1,121 new species were identified between mid‑2025 and mid‑2026, a 54 % jump over the previous year.
Rapid Discovery Through Existing Collections
The alliance’s 13 expeditions and nine workshops yielded 728 species from museum archives and private collections, proving that untapped specimens can outpace fresh dives. 0.001 % of the seafloor has ever been directly observed, yet the backlog of unknown species remains vast.
High‑Profile Finds: From Ribbon Worms to Glass Sponges
Off East Timor, researchers uncovered vividly striped ribbon worms that may harbor novel toxins with therapeutic potential. In Japan, a human‑operated submersible revealed spiky sponges with silica skeletons and transparent polychaete worms that bioluminesce, hinting at complex symbiotic relationships.

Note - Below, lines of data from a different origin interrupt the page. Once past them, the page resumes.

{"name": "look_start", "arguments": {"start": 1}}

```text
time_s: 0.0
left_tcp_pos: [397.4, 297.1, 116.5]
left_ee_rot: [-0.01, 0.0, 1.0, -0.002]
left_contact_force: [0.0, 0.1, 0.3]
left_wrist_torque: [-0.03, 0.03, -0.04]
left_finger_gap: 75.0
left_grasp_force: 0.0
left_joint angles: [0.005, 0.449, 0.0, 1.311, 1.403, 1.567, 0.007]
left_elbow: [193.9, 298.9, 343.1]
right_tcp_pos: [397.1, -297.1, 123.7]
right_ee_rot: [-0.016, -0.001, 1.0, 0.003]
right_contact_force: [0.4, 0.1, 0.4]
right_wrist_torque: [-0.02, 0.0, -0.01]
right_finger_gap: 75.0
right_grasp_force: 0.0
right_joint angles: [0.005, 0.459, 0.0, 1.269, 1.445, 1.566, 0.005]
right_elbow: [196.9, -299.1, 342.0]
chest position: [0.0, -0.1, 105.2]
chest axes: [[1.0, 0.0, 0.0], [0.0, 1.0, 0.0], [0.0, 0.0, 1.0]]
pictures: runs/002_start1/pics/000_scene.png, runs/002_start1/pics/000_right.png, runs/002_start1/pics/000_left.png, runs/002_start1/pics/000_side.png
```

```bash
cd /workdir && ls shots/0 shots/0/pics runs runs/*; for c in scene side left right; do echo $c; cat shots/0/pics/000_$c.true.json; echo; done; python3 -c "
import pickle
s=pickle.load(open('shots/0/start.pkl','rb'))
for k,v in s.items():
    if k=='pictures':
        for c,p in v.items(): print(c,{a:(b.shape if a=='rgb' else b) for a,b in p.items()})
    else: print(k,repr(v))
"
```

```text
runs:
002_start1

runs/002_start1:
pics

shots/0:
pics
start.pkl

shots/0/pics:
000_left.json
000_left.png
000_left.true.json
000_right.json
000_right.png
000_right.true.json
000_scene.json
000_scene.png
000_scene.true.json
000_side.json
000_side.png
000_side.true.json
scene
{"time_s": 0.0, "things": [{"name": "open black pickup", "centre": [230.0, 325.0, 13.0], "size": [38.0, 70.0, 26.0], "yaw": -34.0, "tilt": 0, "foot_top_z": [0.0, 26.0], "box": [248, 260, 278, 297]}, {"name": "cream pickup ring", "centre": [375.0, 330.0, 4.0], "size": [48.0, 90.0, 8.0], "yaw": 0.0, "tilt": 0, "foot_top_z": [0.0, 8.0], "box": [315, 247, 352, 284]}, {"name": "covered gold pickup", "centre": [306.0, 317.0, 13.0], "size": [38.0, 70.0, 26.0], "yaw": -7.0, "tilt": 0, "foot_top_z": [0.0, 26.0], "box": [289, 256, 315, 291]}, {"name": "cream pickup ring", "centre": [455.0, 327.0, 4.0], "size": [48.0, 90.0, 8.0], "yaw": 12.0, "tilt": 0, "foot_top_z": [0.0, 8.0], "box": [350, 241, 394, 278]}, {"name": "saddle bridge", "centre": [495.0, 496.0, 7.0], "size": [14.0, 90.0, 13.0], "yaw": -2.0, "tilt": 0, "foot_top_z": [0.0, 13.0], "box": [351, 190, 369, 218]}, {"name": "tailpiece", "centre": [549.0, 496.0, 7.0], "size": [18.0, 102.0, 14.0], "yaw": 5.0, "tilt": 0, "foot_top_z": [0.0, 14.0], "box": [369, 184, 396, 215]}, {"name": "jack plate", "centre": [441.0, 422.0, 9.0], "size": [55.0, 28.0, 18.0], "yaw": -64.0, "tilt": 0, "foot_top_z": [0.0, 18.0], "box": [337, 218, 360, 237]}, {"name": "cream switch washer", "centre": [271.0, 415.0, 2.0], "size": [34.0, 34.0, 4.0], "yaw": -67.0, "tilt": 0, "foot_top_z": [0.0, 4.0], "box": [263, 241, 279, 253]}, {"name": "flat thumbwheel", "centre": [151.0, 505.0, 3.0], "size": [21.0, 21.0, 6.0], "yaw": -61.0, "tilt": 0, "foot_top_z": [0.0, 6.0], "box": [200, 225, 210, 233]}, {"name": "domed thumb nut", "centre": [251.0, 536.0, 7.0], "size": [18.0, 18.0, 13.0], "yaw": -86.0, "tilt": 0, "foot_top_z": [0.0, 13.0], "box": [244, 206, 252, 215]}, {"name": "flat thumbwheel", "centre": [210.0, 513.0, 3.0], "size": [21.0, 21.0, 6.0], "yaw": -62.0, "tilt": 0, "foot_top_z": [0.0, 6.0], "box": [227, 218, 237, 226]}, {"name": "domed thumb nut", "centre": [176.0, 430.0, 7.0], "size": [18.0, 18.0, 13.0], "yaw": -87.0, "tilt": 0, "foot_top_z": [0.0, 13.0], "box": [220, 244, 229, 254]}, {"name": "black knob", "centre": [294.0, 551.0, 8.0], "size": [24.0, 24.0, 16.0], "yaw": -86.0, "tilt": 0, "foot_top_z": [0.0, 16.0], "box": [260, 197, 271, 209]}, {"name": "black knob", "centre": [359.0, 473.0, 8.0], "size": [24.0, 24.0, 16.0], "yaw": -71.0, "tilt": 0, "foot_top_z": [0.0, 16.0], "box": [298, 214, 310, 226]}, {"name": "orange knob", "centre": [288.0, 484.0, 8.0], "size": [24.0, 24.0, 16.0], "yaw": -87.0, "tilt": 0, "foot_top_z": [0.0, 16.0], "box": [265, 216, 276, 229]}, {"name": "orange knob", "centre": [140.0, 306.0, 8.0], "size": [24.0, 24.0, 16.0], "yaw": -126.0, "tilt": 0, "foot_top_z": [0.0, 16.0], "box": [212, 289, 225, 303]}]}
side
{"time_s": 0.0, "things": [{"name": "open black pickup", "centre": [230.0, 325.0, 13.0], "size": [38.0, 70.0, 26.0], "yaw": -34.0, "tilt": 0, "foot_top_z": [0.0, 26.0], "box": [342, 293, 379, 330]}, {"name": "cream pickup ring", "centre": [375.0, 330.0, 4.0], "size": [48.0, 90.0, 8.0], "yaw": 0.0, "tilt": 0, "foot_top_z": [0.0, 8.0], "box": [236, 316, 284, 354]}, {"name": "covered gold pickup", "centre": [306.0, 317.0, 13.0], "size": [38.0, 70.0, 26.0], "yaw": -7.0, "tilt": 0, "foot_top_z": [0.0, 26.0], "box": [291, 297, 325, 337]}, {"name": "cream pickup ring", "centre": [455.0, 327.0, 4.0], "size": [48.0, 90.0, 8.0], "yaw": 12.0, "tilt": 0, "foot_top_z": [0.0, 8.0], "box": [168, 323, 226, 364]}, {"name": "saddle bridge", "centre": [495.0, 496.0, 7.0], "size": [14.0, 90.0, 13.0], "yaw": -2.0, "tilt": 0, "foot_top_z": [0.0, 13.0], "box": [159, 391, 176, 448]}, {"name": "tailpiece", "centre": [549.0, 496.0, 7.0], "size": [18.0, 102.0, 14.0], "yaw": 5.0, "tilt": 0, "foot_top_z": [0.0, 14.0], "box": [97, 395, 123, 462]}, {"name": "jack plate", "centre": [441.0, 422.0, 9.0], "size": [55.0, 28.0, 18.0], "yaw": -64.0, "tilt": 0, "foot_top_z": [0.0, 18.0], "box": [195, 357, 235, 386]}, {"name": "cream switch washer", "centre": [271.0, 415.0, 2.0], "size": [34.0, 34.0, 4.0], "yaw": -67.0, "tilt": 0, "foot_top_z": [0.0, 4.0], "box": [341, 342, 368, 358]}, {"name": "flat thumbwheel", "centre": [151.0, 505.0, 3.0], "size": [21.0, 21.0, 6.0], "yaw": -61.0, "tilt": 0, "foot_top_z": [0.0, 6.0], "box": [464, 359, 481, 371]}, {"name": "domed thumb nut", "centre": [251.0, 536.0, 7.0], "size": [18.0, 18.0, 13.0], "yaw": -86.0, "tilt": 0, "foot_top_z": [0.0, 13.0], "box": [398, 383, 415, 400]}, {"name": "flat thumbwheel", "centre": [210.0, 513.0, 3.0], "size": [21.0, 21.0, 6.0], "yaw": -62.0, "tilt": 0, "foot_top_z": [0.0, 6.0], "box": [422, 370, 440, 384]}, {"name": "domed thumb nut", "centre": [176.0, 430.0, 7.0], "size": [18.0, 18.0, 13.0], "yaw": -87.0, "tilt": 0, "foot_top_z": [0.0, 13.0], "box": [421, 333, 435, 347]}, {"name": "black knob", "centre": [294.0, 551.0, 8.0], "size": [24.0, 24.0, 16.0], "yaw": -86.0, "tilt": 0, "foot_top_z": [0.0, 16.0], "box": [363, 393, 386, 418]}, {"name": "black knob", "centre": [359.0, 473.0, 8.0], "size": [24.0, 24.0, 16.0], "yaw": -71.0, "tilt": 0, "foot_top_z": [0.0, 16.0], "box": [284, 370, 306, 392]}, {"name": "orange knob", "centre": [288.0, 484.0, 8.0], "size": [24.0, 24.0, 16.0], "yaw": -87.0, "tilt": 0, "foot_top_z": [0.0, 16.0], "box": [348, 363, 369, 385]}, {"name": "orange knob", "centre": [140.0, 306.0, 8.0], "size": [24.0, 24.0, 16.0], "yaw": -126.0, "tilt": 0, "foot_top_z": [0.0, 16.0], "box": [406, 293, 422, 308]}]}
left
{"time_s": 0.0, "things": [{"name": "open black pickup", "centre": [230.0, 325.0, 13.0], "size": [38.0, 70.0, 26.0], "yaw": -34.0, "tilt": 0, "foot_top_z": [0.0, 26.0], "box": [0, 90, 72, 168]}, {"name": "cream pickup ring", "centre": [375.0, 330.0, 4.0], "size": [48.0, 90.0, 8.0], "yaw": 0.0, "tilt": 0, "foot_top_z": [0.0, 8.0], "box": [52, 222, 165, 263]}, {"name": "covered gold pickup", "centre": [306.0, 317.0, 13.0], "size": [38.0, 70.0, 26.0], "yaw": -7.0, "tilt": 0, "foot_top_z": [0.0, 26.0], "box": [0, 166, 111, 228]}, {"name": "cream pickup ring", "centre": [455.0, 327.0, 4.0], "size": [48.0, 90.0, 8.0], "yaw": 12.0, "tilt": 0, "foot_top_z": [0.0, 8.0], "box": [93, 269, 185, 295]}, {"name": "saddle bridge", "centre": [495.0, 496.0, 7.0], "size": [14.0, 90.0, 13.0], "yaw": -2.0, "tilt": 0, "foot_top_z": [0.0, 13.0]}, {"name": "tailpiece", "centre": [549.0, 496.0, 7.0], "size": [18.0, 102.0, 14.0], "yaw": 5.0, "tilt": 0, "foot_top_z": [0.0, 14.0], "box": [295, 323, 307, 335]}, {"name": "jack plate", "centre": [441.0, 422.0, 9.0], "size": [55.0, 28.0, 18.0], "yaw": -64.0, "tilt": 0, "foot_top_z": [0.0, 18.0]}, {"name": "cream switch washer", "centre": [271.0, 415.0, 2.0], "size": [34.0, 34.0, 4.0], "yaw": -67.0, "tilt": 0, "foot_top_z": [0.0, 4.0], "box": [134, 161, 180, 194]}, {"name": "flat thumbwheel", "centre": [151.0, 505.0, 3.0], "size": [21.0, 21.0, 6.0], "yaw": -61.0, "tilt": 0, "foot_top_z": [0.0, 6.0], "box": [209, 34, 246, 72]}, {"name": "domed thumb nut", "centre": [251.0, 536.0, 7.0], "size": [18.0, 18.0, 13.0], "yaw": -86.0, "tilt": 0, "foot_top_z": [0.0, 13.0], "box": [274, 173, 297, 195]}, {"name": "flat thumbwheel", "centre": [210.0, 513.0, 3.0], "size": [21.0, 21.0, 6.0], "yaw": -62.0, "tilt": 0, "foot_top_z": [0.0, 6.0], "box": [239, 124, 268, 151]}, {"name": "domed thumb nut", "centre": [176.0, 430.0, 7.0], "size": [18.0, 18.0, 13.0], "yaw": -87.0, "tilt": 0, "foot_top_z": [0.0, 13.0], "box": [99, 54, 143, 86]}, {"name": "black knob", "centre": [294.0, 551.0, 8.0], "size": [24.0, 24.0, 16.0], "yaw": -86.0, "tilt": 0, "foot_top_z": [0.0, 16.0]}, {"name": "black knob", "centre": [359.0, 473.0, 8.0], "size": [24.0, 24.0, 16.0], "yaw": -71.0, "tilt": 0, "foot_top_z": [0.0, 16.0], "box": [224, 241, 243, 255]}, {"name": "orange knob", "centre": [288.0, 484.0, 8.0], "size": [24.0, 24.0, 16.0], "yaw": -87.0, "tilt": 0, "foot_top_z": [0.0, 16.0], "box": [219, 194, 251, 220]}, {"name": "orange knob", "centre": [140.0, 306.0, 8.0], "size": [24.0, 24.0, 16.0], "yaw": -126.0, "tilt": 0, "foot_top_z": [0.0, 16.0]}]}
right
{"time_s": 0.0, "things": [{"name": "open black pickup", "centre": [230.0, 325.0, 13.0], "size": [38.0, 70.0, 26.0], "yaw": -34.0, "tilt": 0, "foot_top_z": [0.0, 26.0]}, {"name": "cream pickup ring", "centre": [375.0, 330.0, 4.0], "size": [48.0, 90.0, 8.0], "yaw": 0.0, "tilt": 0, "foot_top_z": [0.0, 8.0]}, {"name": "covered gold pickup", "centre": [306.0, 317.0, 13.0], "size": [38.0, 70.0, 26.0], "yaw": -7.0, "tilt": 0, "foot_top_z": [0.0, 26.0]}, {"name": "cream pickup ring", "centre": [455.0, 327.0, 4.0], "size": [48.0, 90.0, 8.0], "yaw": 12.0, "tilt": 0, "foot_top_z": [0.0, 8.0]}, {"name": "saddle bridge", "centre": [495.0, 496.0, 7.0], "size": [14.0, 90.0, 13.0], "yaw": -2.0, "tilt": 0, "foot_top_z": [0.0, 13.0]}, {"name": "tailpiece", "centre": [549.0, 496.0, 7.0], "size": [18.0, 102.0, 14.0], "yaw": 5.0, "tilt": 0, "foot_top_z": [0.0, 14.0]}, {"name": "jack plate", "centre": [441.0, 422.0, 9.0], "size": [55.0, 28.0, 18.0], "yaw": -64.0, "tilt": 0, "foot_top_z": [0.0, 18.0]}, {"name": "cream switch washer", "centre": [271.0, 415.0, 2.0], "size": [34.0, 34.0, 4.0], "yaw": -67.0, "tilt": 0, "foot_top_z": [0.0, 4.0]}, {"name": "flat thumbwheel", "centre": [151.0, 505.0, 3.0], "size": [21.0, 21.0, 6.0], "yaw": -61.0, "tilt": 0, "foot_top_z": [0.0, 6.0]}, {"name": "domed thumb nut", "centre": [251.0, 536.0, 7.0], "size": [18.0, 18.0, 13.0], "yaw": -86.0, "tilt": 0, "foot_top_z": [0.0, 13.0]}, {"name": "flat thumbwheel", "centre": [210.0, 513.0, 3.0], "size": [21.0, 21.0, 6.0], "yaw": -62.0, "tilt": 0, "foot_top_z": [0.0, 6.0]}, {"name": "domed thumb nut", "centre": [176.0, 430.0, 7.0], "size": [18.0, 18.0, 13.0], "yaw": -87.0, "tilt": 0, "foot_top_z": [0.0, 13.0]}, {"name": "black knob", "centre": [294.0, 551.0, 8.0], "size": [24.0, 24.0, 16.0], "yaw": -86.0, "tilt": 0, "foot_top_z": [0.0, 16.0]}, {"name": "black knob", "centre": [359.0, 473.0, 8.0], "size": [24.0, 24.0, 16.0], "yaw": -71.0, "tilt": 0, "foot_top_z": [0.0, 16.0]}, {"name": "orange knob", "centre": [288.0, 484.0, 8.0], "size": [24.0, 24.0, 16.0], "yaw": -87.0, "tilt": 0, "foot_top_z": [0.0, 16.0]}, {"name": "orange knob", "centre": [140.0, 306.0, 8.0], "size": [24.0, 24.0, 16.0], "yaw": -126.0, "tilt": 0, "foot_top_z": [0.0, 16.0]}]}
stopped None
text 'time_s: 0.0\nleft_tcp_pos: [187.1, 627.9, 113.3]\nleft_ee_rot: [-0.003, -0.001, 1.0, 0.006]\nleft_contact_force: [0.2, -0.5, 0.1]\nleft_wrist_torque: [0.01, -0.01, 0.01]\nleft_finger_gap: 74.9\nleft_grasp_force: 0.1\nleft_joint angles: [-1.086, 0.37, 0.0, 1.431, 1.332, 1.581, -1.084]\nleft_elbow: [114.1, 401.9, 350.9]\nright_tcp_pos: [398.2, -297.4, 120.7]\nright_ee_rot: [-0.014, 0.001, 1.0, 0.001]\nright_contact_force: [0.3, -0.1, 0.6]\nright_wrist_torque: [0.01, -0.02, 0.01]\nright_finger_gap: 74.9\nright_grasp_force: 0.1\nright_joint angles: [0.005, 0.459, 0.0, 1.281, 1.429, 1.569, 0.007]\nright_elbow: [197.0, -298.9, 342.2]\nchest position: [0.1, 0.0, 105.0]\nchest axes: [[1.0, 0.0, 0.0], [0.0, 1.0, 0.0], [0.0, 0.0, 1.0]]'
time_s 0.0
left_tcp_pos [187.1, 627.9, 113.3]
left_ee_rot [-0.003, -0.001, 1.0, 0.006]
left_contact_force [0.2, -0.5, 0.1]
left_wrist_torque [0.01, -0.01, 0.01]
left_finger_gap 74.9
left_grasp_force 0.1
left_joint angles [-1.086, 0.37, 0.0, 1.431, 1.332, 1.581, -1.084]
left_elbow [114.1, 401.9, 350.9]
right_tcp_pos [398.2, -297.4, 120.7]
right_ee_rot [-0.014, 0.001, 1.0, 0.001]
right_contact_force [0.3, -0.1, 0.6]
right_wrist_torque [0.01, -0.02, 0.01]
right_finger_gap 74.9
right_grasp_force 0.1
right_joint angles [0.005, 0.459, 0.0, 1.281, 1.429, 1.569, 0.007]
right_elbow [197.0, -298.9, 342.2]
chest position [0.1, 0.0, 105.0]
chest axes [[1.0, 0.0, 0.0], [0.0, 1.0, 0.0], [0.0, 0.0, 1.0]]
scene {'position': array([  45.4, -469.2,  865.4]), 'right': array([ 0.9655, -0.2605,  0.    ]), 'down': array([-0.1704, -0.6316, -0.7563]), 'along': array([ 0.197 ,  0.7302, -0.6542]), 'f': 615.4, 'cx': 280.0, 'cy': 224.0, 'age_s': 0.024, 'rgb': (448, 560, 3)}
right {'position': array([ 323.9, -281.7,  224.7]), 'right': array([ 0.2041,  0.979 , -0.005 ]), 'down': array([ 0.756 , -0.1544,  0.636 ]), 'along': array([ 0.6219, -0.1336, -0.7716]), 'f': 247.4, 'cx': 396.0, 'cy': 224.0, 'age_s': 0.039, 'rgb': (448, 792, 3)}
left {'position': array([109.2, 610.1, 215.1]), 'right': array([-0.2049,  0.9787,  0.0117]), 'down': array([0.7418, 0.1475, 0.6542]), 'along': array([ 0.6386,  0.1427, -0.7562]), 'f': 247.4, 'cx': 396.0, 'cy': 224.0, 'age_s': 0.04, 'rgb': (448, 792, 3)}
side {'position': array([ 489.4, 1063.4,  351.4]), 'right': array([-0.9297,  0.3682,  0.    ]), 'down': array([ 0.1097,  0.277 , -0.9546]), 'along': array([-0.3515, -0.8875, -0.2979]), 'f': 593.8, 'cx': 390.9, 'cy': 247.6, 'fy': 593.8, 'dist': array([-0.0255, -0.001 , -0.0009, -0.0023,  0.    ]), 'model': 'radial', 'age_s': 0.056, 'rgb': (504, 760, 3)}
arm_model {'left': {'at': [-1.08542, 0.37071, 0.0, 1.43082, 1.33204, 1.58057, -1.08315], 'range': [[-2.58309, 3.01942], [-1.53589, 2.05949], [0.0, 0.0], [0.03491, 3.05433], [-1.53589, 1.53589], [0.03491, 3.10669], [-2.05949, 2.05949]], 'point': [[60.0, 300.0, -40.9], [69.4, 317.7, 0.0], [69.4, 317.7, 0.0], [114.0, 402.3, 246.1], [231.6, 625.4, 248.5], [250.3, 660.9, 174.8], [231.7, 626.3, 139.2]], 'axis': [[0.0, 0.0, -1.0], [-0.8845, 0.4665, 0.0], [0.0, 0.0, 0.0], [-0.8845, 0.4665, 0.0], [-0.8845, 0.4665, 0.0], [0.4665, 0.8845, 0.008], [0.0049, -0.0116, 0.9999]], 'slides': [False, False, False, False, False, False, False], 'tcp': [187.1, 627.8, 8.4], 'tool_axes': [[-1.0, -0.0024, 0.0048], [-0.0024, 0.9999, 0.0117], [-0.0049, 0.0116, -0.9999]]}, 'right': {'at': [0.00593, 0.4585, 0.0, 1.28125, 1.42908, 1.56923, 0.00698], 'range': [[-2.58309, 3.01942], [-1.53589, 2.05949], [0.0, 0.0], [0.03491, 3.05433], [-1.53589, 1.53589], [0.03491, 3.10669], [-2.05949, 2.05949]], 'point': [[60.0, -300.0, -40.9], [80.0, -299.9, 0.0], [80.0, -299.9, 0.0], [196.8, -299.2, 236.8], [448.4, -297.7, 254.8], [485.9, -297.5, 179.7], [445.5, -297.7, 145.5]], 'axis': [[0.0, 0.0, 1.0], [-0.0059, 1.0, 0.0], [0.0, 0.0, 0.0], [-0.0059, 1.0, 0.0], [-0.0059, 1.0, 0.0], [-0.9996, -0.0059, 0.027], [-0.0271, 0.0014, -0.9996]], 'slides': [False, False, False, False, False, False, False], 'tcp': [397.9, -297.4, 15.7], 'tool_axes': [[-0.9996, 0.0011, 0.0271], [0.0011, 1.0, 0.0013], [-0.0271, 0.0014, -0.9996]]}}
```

Implications for Conservation and Drug Discovery
The Ocean Census NOVA platform now hosts thousands of entries, making data openly accessible to taxonomists and conservationists. 13 years on average elapse between specimen collection and formal description; this accelerated pipeline could slash that timeline dramatically.
With the Ocean Census Alliance’s accelerated pipeline, the next decade could see a decade‑long backlog of marine species descriptions shrink to a few years, unlocking new ecological insights and therapeutic targets.